Pope Francis emphasized "evangelization" as a top priority in the Church. During the World Youth Day in Brazil, the Pope criticized Brazil's Church for the exodus of Catholic followers. The Pope blamed the exodus on a long list of failings by the church and and leaders sometimes caught up by intellectualism over rigid rules - a church that is "too distant" or "too cold."
According to Brazilian census data, the number of Catholics decreased from 125 million in 2000 to 123 million in 2010, with the Church's share of the total population dropping from 74% to 65%. During this same time period, the number of evangelical Protestants and Pentecostals has risen from 26 million to 42 million, which is an increase of 15% to 22% of the population in 2010.

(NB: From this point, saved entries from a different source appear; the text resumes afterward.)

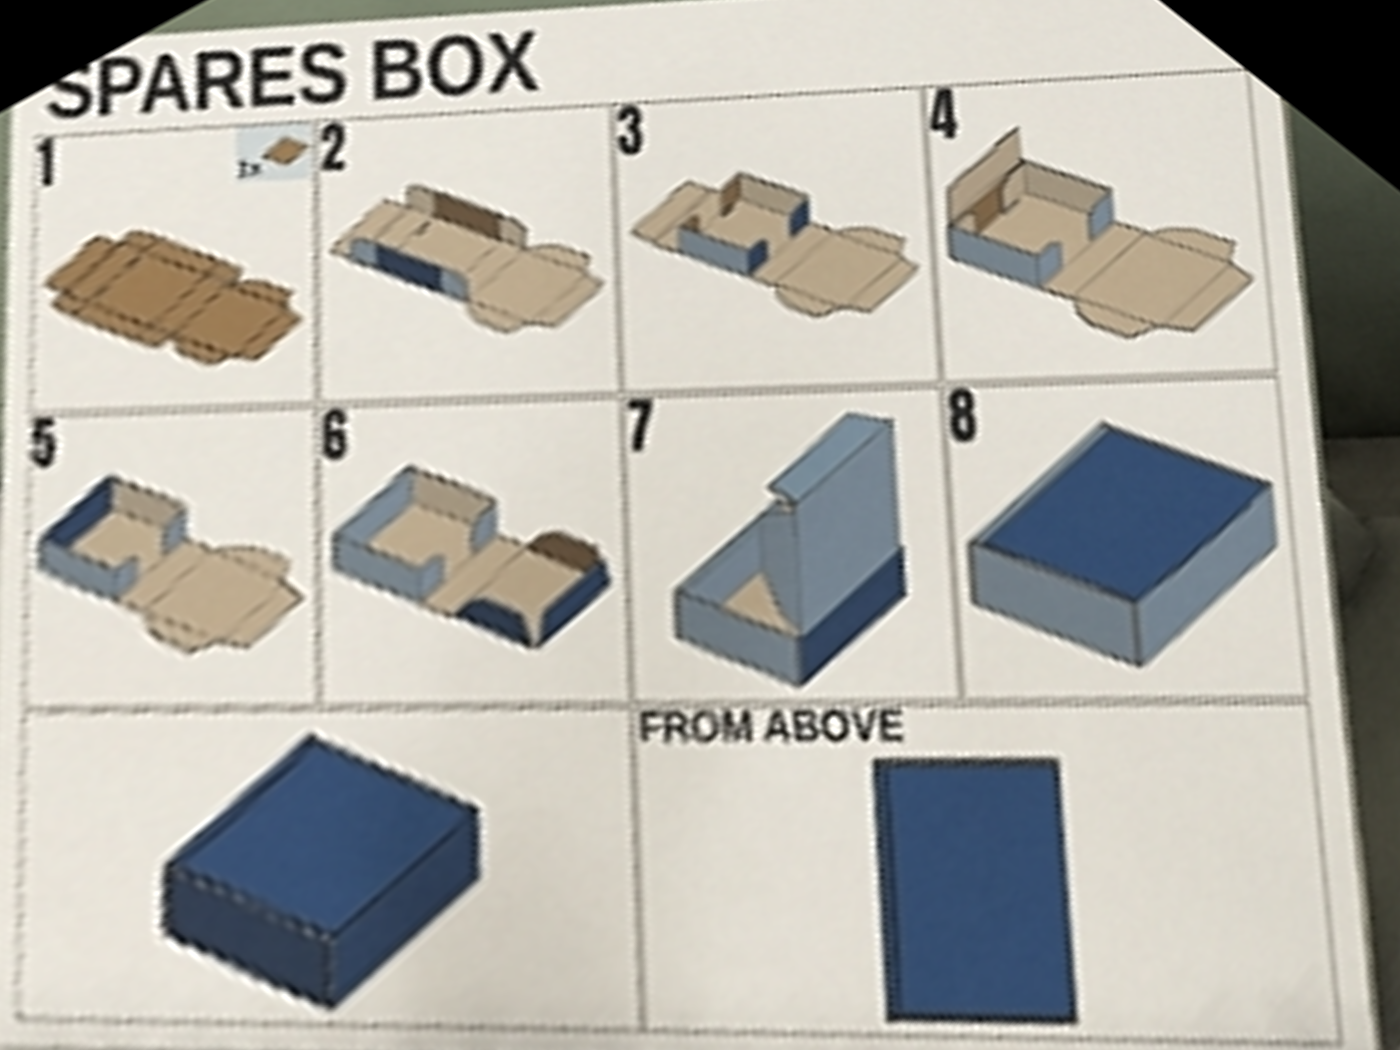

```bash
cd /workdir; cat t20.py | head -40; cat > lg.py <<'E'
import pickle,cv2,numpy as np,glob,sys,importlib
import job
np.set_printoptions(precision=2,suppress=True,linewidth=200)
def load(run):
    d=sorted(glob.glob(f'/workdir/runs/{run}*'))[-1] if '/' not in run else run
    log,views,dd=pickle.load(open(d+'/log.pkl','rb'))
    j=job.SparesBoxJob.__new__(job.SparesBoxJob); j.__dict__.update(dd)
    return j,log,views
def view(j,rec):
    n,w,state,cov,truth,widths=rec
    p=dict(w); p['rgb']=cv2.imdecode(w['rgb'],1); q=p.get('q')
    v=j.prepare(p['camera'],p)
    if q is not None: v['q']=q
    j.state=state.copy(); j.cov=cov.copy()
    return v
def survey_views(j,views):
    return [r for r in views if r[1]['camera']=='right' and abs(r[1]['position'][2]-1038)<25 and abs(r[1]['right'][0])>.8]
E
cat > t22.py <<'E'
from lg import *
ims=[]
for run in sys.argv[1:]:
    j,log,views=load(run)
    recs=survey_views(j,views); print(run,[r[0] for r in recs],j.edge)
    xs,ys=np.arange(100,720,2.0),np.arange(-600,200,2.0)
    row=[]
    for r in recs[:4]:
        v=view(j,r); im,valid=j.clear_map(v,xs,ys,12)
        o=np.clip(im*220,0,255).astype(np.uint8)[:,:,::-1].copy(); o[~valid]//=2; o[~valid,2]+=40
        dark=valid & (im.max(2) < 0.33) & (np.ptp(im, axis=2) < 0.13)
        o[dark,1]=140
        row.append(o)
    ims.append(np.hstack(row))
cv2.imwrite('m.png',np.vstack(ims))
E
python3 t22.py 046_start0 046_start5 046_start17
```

After hearing the Pope's message of evangelization, the Neocatechumenal Way took the Pope's advise. They took to the streets, going into the public squares to spread the news of God's love and mercy. The Way chose certain public places to evangelize. This was very different from going out on two by twos. In this type of evangelization, our communities chose an area, which is a huge field. The area is close enough to a road traffic light where people in their cars were able to see and hear us....especially when the traffic light turns red. Members of the Way also invited guests to these public squares to listen to Christ's love and mercy for each one of us. The role of evangelization does not belong solely to the priest, but to every baptized Catholic. According to Pope Francis in his letter, which is published in the Vatican website:
The Second Vatican Council emphasized in a special way how the missionary task, that of broadening the boundaries of faith, belongs to every baptized person and all Christian communities; since "the people of God lives in communities, especially in dioceses and parishes, and becomes somehow visible in them, it is up to these to witness Christ before the nations" (Ad Gentes, 37). Each community is therefore challenged, and invited to make it's own, the mandate entrusted by Jesus to the Apostles, to be his "witnesses in Jerusalem, throughout Judea and Samaria and to the ends of the ends of the earth" (Acts 1:8) and this, not as a secondary aspect of Christian life, but as its essential aspect: we are all invited to walk the streets of the world with our brothers and sisters, proclaiming and witnessing to our faith in Christ and making ourselves heralds of his Gospel.
http://www.vatican.va/holy_father/francesco/messages/missions/documents/papa-francesco_20130519_giornata-missionaria2013_en.html
This Great Mission took place on Guam and all over the world. In some cases, it can have an unexpected impact on a person. According to one Catholic news report on the Great Mission (you can read the rest of the news report in the weblink below):
Great Mission Launches
The woman found the flier lying in the gutter.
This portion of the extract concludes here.